El corazón de la cuestión

La pregunta es: Si los sacerdotes son llamados para estar asociados más íntimamente con el servicio humilde de Jesús, que lavó los pies de sus discípulos y dio su vida, en lugar de usar cualquier tipo de poder o influencia para salvarla y colocarse encima de los otros, ¿cómo es que aquellos que desean seguir a Jesús más de cerca en su ministerio humilde de servicio a la Palabra y los sacramentos de su presencia fueran asimilados tan rápidamente en un sistema de castas que los puso en un plano más alto que el ordinario de los creyentes? Y aun así, el hecho es que desde los primeros siglos, los sacerdotes recibieron tanto honor y respeto por su ordenación y función sacerdotal que fueron considerados mejores, más santos que los otros. La Iglesia se tenía que encarnar en una sociedad patriarcal y convertirse, inevitablemente, en parte de ella. El Edicto de Constantino atribuyó al clero prerrogativas especiales y su status fue institucionalizado. Tiempo después, los abusos extendidos en el clero le dieron pésima reputación entre los que buscaban perfección espiritual. Una contradicción extraña. Un compromiso trágico con las estructuras de poder del mundo, que será una parte perenne del viaje de la Iglesia a través de la historia.

El clero se convirtió en una clase de poder y de prestigio, honrada por su sacerdocio, sus poderes secretos de transubstanciación, su conocimiento de teología. Su función se fue reduciendo gradualmente a decir Misa. Como la Misa se celebraba en latín, casi se convirtió en su actividad exclusiva. La práctica de las Misas privadas agregó un individualismo que separó al sacerdote del pueblo y de los sacerdotes entre sí. La opinión popular consideraba que el sacerdote era automáticamente santo debido a su ordenación, por su conocimiento de las cosas sagradas. Había una impresión general de que el carácter indeleble, sacramental, especial, lo convertía en algo superior a los creyentes comunes -incluso si se consideraba aparte de los trabajos, carreras, influencias, clericalismo y jerarquía.
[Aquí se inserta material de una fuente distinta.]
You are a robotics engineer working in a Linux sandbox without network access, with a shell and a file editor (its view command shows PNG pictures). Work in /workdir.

Si fuese algo que lo hiciera más semejante a Cristo, este "más" lo haría el servidor humilde de todos. Por el contrario, parece haber sido un "más" ontológico que lo promovía a una clase por encima del laicado. Esto fue promovido por la influencia indebida de la teología escolástica tardía, que tendía a destacar la doctrina del carácter sacramental y produjo una teología mítica del sacerdocio, colocándolo a un nivel más alto de existencia que el resto de los fieles, un clericalismo metafísico. Si existen residuos de esta mentalidad en una comunidad monástica, puedo comprender los problemas especiales de los no sacerdotes, especialmente cuando viven codo a codo con sacerdotes que no son muy santos. También podría causar problemas a los sacerdotes: podrían escandalizarse muy fácilmente consigo mismos, y de este modo estar tentados a esconder sus faltas y a colocarse una fachada de perfección espiritual. ¿Cómo podrán crecer en el conocimiento de sí mismos y en la humildad?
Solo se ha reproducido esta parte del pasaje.